Using the image of the Bulls to promote Chicago as a recreational paradise made sense. Jordan’s talent and the team’s unparalleled success during the 1990s offered a truly unique attraction for outsiders contemplating where to visit next. This proved an asset for local elites obsessed with ensuring that Chicago competed effectively in the mad dash for new spending and investment among cities that had been gutted by deindustrialization. While the team’s local economic impact eluded precise measurement, journalists offered numerous examples of the team changing peoples’ minds about the city and attracting tourists. One of the most stunning stories involved Japanese travelers who paid several thousands of dollars each for a “Michael Jordan Tour” of Chicago. In 1996, tour director Patrick Marume told USA Today’s Jerry Bonkowski that participants typically spent $300 each on Jordan souvenirs while in the city.4
Such examples indicate that it was Jordan’s star power and the sustained success of the Bulls on the court, rather than massive public subsidies for a new arena, that provided the appeal. In their quest for taxpayer-funded stadiums, team owners and their political allies often argued that a new facility, in and of itself, would accelerate growth by promoting increased tourism. The history of the Bulls during the late 1980s and 1990s shows that in terms of any sort of positive economic impact at the local level, team quality—a variable out of the control of policy makers—played a much more important role than the mere existence of a new venue.

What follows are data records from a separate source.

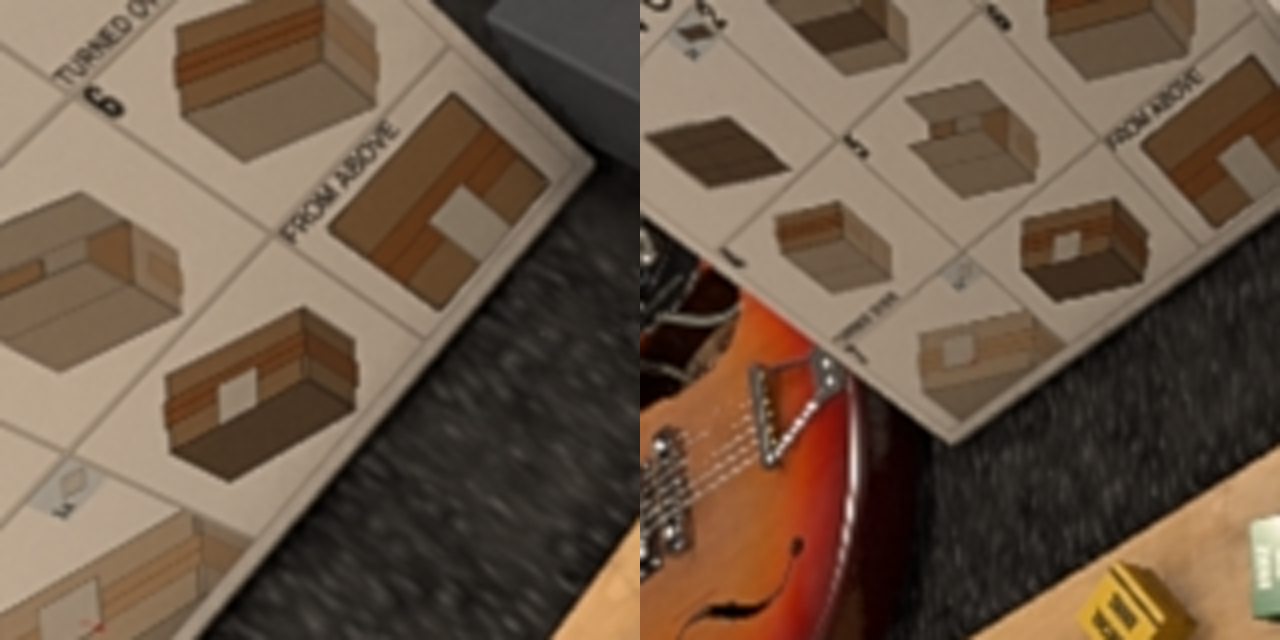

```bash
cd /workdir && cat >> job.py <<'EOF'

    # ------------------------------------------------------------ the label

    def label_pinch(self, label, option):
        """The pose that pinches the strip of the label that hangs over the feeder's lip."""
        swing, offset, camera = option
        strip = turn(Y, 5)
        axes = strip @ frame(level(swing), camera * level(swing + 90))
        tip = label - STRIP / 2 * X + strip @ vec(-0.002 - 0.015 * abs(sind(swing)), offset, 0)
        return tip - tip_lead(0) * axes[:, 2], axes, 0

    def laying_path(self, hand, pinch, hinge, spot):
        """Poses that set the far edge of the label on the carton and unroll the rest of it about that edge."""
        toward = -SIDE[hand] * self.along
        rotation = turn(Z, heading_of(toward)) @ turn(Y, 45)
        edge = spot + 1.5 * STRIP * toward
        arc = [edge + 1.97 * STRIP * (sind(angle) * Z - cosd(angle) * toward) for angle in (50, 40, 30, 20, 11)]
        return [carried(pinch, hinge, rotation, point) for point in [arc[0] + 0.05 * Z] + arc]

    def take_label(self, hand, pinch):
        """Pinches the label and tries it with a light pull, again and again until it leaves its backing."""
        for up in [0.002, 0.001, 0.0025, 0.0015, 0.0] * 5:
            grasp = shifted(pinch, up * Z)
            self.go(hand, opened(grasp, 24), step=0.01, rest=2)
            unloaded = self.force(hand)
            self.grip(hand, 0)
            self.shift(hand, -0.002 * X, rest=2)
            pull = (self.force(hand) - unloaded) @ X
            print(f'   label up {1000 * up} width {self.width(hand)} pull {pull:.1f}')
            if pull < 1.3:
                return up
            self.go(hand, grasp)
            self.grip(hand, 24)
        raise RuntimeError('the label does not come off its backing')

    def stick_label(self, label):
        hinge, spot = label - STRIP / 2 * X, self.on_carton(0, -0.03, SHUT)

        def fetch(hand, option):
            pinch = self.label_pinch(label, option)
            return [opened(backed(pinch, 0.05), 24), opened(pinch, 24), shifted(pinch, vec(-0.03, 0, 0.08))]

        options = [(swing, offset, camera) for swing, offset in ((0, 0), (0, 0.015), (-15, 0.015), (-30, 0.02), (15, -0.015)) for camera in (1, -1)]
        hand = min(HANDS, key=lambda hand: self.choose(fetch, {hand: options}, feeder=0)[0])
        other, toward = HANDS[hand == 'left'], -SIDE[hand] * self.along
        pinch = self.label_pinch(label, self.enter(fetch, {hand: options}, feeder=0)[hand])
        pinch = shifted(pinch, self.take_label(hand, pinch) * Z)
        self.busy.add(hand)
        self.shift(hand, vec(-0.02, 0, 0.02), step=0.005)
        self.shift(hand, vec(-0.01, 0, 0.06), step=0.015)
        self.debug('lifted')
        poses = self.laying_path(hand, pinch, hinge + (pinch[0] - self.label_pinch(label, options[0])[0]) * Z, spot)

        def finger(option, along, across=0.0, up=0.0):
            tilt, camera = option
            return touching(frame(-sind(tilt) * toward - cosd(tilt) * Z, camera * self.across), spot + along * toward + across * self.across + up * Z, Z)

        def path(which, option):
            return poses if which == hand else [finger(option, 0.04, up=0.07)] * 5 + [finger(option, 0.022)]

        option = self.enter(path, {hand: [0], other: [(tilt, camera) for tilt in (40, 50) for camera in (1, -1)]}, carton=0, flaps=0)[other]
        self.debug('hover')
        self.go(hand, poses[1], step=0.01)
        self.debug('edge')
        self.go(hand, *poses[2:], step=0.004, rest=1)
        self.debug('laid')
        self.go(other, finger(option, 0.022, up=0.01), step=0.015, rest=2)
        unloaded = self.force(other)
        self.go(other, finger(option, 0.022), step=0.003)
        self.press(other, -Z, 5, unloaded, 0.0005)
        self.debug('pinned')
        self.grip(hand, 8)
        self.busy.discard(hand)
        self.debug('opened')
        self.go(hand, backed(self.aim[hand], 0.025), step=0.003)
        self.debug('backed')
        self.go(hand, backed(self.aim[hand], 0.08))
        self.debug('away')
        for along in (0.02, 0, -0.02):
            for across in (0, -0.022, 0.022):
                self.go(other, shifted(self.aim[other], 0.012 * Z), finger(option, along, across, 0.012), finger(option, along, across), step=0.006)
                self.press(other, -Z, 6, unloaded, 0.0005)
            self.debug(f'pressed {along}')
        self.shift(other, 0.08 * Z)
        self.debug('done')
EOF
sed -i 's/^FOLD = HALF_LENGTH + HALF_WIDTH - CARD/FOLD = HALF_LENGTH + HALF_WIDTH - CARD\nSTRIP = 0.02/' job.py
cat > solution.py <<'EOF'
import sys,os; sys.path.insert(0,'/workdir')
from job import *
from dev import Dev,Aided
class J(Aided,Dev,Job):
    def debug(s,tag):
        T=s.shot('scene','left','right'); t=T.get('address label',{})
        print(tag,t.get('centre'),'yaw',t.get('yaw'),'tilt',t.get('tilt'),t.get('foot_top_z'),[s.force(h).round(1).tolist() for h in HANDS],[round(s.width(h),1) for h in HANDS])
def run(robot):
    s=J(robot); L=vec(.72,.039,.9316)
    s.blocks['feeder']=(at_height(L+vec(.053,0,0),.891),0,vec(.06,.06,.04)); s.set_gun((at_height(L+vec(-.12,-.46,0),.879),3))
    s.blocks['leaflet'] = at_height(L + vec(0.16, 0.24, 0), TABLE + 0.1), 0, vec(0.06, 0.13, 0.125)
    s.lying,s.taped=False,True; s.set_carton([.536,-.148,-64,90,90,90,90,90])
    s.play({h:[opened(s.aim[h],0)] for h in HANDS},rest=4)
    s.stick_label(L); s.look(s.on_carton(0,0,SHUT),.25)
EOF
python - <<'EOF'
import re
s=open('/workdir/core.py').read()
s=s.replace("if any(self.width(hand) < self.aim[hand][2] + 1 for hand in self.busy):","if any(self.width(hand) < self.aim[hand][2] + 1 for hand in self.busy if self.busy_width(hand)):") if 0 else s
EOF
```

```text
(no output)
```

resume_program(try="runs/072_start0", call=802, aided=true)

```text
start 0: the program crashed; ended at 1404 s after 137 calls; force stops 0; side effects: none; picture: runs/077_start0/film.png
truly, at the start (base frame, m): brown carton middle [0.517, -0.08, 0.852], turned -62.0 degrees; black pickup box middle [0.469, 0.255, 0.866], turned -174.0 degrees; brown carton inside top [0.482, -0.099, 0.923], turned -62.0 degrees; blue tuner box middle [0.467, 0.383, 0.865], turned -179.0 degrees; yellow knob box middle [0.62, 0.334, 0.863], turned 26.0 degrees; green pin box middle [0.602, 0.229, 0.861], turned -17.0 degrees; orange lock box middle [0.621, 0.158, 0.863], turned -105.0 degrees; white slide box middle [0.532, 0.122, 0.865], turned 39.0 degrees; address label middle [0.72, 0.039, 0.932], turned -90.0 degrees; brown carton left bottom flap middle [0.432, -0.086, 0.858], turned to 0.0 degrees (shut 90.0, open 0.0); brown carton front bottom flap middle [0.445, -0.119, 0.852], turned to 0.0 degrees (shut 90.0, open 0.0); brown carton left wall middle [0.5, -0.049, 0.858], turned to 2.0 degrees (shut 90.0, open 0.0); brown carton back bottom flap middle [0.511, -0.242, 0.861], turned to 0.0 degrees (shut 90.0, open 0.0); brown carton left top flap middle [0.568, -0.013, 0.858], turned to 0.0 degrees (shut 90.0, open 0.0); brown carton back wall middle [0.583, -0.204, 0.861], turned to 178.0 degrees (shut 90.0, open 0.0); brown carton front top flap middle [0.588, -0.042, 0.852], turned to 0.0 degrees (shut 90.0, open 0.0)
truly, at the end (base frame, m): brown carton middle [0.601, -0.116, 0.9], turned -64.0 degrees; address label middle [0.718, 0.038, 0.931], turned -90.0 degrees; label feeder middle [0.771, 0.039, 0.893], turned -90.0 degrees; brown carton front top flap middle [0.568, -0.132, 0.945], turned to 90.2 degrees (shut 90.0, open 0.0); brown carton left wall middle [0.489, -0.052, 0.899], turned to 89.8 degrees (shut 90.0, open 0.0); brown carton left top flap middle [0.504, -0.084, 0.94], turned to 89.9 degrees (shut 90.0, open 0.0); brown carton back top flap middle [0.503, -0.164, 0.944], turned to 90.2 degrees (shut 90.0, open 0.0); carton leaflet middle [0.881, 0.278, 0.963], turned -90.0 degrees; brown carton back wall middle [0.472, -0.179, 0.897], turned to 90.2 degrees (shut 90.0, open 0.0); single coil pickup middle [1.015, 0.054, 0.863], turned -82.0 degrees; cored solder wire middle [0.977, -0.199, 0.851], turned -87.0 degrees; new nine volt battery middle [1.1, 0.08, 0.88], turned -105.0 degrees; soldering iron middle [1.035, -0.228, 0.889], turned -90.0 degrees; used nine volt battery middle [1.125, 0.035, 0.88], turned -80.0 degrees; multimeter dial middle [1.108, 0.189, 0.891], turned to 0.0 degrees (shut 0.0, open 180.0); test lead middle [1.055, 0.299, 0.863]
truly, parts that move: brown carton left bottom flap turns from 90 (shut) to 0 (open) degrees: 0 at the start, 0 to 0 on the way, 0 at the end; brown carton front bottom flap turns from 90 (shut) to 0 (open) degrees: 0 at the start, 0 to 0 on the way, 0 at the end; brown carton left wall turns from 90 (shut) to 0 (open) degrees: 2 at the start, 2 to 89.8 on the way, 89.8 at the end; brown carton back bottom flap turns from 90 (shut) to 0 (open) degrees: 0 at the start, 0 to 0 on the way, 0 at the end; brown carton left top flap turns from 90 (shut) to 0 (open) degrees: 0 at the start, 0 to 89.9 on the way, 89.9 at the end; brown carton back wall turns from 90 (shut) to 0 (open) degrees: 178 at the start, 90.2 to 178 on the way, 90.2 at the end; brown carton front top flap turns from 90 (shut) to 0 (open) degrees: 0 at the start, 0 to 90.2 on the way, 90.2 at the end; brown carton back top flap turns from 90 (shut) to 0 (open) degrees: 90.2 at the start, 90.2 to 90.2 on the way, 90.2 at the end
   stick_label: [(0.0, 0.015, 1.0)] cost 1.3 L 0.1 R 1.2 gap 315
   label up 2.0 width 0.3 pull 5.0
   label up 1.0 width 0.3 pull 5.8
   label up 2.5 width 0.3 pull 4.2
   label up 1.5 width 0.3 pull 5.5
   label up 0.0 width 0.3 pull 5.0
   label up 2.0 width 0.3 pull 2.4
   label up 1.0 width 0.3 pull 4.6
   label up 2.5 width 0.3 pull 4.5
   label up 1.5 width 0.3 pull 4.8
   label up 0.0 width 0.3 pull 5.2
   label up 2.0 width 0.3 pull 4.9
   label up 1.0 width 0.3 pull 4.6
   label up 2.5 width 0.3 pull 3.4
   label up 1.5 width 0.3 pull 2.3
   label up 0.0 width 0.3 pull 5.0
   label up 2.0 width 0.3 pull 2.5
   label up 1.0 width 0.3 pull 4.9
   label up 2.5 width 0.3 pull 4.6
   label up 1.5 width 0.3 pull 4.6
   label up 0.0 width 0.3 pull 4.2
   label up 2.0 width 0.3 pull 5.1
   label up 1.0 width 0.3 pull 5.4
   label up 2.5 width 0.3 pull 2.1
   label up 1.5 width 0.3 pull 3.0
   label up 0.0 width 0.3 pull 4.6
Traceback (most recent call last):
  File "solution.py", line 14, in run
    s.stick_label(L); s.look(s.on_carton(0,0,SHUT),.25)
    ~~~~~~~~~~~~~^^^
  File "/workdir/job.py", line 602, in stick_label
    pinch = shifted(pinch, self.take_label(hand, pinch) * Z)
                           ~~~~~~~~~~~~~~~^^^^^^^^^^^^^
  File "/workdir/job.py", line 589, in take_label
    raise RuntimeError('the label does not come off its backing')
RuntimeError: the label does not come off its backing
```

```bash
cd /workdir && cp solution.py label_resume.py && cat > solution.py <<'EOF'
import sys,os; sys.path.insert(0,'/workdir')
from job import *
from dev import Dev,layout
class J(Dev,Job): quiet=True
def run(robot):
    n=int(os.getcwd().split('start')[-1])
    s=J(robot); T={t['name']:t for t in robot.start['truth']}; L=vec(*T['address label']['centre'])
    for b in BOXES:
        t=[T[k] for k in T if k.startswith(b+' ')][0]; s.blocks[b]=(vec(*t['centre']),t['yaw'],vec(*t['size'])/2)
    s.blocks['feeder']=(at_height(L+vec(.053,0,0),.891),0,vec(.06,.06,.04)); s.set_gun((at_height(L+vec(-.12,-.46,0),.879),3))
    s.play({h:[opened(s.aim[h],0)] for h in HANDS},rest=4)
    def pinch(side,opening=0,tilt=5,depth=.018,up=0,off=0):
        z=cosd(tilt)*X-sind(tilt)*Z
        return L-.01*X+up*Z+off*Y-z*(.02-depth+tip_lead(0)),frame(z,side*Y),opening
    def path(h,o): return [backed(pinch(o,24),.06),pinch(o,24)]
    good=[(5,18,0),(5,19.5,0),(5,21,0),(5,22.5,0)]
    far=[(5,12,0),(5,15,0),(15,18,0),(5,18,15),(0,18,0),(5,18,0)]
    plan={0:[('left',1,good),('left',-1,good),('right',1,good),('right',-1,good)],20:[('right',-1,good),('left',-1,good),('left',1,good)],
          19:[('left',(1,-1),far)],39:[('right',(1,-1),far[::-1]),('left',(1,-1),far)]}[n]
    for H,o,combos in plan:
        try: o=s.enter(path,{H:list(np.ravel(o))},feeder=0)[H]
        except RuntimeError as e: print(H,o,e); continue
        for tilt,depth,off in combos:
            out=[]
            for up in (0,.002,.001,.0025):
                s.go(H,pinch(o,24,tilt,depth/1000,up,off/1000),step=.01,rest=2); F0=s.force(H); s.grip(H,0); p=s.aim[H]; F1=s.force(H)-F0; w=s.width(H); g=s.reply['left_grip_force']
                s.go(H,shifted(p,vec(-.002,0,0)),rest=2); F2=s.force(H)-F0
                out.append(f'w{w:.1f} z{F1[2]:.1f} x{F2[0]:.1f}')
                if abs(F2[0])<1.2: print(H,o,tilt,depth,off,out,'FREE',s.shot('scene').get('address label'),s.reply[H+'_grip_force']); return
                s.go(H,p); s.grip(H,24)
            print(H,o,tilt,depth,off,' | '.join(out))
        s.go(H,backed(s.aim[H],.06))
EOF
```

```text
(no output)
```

This is not to say that the Bulls saved Chicago from economic ruin. Any direct impact the team had on local tourism and entertainment spending proved miniscule compared to the city’s overall economy. Nonetheless, the evidence suggests that the larger effort to reengineer Chicago as a new capital of leisure—an effort in which the promotion of the Bulls by local elites played a supporting role—helped return the city to a path of robust growth. This growth, however, was distributed very unevenly. During the 1990s, Chicago’s leadership funneled the overwhelming majority of new public and private investment into blocks in and around downtown, otherwise known as the Loop, which they desperately wanted to resurrect as the nerve center of an expanded entertainment infrastructure. Indeed, by 2000, the Loop had been reborn.
This rebirth did wonders for the profits of local real estate moguls, tourist industry executives, and business service firms active in the Loop, not to mention the lifestyles of urban professionals who coveted trendy downtown hangouts; but the same could not be said for Chicago’s poorer neighborhoods, especially the predominantly African American and Latino ones on the city’s South and West Sides. The investment poured into downtown rarely spilled over into these other areas, and the people who resided there found themselves largely excluded from the redevelopment overseen by Mayor Daley. At the start of the new millennium, economic inequality, racist policing, and segregated, underfunded schools remained deeply entrenched in Chicago. They remain so today.5 To be clear, this chapter is not about blaming the Chicago Bulls franchise for these problems. As subsequent chapters show, decisions by the team’s executives exacerbated many of those problems, but here the focus is on how politicians, the press, and other businesses in Chicago used the Bulls’ cachet to help implement a local version of exclusionary capitalism in the New Gilded Age.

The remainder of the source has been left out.